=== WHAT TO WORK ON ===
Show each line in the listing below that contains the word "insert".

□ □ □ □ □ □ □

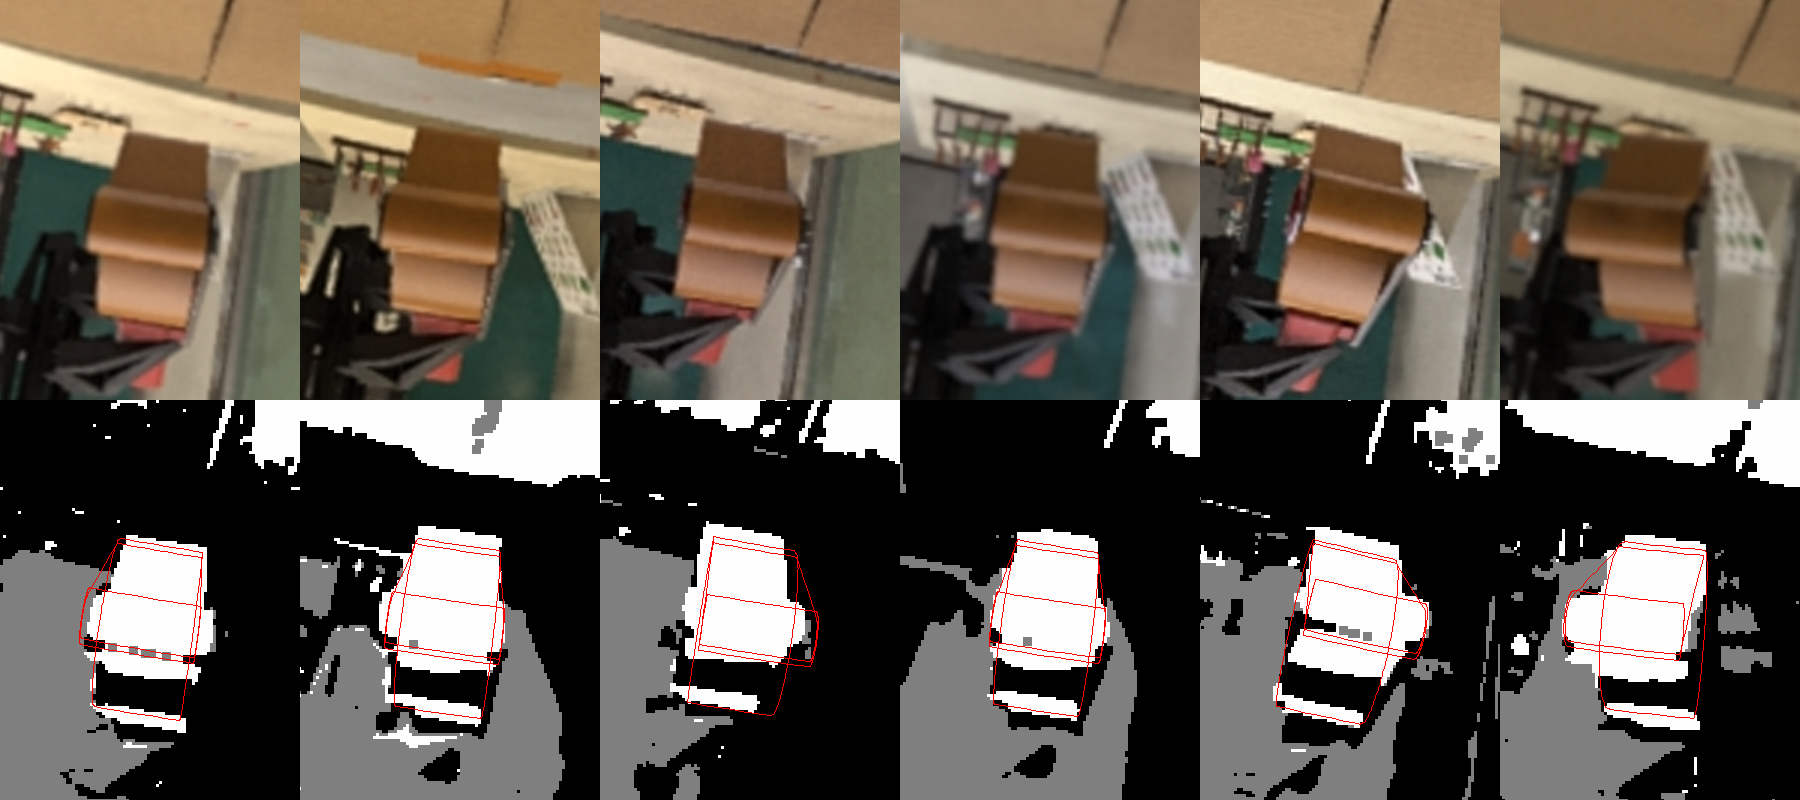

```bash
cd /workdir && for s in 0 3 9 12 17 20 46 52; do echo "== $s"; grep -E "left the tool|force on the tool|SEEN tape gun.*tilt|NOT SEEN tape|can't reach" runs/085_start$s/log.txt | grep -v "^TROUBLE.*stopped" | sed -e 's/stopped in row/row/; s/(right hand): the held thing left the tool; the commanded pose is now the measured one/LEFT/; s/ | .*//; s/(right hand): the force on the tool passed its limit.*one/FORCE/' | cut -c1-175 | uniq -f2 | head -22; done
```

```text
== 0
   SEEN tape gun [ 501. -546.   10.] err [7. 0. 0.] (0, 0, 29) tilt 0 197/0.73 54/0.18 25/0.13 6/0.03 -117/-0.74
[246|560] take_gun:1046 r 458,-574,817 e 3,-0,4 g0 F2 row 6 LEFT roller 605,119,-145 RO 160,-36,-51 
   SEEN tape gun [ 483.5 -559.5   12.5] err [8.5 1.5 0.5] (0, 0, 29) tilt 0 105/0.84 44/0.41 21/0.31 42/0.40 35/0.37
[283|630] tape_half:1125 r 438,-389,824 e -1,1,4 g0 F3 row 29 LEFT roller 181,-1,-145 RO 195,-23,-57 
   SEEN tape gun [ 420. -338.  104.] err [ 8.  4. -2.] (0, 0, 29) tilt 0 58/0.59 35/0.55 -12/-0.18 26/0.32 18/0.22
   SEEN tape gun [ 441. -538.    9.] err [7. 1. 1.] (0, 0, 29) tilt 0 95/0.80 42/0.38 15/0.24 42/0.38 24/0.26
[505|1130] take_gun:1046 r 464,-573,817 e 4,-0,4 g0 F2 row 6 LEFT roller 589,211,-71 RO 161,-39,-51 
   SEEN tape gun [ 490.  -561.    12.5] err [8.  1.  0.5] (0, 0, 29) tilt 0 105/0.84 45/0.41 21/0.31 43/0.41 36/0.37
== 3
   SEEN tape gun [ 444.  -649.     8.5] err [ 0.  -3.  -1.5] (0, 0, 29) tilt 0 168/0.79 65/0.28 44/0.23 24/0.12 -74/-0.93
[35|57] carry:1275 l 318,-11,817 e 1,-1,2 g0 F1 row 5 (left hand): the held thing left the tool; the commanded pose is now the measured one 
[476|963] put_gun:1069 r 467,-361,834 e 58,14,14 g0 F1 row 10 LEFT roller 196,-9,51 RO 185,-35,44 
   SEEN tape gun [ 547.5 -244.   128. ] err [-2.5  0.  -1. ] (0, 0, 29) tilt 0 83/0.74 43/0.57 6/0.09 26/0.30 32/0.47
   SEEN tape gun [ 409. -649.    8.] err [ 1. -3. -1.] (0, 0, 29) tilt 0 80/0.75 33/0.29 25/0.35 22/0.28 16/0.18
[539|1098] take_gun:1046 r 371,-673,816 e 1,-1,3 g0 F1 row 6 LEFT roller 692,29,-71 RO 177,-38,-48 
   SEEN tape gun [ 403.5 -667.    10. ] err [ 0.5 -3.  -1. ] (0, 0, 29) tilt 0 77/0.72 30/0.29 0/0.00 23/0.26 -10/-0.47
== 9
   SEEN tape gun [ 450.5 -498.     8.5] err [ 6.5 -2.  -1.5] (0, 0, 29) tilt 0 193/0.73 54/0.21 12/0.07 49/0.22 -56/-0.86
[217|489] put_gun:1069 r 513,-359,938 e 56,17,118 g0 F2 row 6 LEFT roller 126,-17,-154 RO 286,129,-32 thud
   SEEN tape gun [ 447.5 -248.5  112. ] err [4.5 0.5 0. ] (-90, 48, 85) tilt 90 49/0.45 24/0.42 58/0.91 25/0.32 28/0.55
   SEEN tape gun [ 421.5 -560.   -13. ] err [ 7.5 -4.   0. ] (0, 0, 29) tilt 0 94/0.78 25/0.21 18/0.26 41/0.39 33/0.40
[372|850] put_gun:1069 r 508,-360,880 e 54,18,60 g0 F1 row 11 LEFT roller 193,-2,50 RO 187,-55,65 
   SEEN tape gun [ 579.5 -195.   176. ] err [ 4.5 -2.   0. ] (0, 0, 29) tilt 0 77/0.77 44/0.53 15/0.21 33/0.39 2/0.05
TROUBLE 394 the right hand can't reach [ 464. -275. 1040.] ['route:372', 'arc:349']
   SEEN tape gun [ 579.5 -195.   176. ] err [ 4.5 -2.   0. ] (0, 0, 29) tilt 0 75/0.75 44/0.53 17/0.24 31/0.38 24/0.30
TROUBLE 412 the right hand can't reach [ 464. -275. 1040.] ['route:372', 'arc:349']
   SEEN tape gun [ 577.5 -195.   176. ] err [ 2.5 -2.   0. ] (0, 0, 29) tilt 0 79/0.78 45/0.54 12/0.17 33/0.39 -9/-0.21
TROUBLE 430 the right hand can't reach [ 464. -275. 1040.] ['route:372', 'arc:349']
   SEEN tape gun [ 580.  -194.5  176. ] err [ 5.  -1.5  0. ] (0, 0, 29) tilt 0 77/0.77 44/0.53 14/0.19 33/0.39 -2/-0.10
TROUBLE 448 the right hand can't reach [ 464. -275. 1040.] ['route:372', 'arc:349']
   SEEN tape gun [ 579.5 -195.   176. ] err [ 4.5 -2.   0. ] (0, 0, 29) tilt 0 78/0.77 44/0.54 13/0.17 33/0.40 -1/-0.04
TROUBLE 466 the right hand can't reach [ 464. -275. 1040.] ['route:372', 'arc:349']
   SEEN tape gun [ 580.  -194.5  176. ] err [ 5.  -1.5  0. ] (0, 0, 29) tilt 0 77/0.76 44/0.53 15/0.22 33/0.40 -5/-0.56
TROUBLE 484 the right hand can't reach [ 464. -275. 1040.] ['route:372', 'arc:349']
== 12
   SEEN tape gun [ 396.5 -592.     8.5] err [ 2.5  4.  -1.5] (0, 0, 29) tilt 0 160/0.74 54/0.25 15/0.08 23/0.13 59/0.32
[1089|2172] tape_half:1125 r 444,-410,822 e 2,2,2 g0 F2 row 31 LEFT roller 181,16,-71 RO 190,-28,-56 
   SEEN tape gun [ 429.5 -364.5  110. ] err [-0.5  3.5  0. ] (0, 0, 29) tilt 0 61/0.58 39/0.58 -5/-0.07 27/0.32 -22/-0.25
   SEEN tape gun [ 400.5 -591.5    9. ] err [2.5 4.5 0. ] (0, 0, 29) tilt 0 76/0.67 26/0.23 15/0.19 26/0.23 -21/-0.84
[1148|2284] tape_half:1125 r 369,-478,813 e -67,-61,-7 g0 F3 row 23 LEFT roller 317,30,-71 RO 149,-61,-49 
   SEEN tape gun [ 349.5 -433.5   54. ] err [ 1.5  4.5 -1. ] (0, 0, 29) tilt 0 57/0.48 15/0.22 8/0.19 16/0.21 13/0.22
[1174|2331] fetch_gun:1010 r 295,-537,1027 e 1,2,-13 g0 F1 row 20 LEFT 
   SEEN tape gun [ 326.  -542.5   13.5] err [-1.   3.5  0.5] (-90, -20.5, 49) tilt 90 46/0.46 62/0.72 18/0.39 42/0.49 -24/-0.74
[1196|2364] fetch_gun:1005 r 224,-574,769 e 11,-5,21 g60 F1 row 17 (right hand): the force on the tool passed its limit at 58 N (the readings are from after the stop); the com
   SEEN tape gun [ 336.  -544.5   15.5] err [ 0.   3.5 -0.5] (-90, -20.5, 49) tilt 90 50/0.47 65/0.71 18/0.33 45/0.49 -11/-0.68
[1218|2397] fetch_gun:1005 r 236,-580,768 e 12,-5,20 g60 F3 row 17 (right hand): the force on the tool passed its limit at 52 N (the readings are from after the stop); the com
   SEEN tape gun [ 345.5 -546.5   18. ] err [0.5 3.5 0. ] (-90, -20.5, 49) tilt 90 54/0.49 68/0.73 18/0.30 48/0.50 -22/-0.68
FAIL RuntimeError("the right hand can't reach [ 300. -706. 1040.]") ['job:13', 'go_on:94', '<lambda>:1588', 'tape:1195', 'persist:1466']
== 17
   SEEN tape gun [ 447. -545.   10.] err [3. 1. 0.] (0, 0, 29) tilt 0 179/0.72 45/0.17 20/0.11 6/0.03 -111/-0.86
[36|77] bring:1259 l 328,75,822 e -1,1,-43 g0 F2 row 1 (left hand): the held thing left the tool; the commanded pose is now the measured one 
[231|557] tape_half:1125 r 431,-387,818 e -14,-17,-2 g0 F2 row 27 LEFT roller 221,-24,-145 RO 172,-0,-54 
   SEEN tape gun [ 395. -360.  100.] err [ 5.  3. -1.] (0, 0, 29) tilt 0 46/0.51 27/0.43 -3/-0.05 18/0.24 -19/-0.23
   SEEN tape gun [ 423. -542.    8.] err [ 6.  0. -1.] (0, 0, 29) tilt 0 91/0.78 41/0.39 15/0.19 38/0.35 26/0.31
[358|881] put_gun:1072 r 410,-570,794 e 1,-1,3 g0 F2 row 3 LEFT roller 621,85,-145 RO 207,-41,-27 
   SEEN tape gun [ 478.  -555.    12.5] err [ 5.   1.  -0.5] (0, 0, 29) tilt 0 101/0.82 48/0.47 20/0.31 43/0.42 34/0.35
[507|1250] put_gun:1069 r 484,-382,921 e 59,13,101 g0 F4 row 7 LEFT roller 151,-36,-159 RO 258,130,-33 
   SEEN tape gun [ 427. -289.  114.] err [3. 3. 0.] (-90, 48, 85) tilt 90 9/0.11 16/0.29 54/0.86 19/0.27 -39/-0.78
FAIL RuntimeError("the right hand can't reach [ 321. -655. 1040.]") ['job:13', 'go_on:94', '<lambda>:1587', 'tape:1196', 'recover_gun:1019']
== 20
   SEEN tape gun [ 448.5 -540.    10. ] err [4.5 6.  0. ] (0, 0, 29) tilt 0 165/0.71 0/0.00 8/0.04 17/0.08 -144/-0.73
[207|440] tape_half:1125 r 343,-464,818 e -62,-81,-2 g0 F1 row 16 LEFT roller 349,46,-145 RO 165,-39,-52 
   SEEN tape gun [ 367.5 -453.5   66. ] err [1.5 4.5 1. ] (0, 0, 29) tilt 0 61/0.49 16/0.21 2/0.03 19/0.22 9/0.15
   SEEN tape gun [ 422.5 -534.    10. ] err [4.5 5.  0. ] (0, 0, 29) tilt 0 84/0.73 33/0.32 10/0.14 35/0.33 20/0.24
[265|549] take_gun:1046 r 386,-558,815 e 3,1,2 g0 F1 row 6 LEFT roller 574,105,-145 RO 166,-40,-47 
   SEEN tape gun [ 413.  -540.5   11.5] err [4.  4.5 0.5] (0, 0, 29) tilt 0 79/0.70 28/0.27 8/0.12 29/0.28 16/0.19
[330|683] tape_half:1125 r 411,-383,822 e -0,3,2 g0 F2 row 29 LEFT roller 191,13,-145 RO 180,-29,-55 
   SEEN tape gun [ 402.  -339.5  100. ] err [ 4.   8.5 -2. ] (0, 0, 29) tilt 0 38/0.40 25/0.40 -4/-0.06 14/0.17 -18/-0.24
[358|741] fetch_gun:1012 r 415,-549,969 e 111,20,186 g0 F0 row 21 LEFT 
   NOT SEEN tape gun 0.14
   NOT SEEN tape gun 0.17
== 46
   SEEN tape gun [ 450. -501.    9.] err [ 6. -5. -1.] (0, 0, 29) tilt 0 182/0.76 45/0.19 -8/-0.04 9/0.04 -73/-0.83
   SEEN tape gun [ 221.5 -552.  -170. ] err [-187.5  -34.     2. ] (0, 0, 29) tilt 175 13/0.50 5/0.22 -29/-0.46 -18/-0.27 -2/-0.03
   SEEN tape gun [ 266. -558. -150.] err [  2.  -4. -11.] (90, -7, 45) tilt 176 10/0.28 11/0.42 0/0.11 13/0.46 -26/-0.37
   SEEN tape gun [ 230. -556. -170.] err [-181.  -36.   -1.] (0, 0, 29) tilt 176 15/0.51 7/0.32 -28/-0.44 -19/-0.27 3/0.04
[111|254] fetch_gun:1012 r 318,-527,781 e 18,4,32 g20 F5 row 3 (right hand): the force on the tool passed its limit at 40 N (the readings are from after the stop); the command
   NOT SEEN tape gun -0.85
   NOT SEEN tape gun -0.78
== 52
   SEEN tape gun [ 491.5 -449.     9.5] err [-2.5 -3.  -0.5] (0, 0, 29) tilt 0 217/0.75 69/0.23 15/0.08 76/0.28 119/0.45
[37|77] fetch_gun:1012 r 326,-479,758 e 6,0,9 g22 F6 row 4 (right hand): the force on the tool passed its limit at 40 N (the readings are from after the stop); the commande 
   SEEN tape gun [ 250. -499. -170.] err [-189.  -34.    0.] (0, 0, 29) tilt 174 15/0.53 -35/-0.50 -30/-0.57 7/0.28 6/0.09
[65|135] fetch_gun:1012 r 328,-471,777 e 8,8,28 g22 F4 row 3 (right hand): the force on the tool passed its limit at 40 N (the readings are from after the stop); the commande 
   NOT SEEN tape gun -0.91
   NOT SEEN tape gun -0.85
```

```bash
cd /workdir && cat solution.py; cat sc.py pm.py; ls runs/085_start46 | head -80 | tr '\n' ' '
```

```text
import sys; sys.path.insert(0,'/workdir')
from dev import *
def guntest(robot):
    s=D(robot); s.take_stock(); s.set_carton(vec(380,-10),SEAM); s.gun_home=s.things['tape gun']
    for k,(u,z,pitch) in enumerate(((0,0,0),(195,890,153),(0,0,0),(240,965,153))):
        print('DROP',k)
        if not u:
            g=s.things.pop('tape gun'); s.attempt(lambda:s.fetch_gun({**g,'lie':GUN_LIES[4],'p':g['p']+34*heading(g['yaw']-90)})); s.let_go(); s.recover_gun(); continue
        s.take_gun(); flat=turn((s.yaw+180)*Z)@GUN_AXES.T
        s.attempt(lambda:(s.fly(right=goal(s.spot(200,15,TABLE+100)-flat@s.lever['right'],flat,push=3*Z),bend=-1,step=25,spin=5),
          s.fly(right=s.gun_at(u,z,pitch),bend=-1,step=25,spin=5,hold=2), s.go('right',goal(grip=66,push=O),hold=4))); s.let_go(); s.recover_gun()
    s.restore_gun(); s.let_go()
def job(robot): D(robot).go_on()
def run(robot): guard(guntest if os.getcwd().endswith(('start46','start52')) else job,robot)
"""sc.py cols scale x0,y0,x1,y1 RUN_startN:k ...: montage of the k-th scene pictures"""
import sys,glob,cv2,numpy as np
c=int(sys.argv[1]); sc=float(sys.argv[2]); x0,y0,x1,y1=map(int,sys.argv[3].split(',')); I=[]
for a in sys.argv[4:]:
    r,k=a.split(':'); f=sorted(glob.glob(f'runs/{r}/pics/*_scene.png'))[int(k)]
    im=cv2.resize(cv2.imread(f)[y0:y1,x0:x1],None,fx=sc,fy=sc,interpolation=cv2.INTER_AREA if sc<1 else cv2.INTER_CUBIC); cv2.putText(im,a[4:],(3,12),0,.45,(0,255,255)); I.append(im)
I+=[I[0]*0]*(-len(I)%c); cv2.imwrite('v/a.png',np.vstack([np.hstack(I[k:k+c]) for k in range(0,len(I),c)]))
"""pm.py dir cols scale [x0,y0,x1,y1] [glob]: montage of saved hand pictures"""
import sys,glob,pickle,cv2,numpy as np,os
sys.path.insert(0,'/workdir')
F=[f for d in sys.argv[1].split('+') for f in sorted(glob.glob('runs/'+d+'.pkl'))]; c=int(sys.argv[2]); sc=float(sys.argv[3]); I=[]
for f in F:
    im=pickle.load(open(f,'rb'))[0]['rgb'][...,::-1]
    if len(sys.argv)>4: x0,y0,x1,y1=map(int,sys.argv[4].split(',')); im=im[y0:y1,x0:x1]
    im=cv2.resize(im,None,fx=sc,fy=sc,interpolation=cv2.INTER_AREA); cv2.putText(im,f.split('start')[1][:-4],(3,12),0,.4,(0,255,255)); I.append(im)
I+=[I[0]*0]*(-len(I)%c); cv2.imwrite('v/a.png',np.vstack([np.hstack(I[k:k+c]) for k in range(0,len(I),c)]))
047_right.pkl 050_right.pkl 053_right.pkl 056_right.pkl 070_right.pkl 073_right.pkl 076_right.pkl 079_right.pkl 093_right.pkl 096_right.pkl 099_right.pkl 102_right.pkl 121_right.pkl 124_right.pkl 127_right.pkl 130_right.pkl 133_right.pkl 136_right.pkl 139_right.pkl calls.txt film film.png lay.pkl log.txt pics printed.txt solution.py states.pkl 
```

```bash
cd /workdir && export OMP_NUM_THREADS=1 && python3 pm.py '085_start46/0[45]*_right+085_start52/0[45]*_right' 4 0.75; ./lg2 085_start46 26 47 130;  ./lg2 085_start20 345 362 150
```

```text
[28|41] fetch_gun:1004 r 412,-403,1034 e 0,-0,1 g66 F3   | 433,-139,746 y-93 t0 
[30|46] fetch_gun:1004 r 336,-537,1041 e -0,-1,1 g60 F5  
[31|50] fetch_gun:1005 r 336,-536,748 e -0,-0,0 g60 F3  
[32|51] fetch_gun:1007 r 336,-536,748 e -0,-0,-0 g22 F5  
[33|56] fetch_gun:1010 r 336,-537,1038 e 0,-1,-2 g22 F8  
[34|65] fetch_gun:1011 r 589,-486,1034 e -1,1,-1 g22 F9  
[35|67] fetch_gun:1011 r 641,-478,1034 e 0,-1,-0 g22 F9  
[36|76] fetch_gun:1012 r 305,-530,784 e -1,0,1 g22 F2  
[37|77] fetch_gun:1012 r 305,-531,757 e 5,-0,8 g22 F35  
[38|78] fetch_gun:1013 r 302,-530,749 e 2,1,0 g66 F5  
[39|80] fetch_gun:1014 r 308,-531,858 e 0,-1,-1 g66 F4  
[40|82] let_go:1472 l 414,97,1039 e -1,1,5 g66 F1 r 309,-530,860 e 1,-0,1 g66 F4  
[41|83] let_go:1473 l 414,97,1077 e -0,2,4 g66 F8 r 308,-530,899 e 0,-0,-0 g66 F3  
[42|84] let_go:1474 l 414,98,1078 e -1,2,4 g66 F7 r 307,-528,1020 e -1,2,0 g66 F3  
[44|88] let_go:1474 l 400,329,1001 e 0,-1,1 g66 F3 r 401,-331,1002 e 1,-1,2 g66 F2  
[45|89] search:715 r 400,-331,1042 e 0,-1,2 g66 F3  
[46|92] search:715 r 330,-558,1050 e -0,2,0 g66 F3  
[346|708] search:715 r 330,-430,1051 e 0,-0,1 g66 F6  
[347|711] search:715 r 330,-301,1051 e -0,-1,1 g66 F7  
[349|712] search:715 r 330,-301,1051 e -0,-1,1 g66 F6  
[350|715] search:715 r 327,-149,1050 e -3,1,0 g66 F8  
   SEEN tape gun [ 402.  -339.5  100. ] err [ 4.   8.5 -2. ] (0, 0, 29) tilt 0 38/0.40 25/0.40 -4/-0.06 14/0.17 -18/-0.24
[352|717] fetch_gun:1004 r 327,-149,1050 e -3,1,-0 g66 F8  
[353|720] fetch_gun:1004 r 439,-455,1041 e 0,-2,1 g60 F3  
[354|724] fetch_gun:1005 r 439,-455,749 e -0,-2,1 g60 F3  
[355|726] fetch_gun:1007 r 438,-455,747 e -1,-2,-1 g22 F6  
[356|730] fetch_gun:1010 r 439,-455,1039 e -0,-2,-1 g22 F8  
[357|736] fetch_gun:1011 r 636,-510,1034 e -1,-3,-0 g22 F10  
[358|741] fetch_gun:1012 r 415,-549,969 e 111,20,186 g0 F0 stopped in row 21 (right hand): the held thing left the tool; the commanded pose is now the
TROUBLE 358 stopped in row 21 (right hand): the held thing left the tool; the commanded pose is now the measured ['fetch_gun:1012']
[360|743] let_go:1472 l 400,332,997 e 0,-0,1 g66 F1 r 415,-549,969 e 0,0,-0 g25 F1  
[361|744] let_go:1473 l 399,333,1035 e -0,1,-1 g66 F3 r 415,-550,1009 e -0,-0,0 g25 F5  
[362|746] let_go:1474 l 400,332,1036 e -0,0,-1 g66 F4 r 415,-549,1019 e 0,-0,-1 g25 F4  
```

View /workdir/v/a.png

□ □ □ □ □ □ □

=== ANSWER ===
import sys; sys.path.insert(0,'/workdir')
sys.path.insert(0,'/workdir')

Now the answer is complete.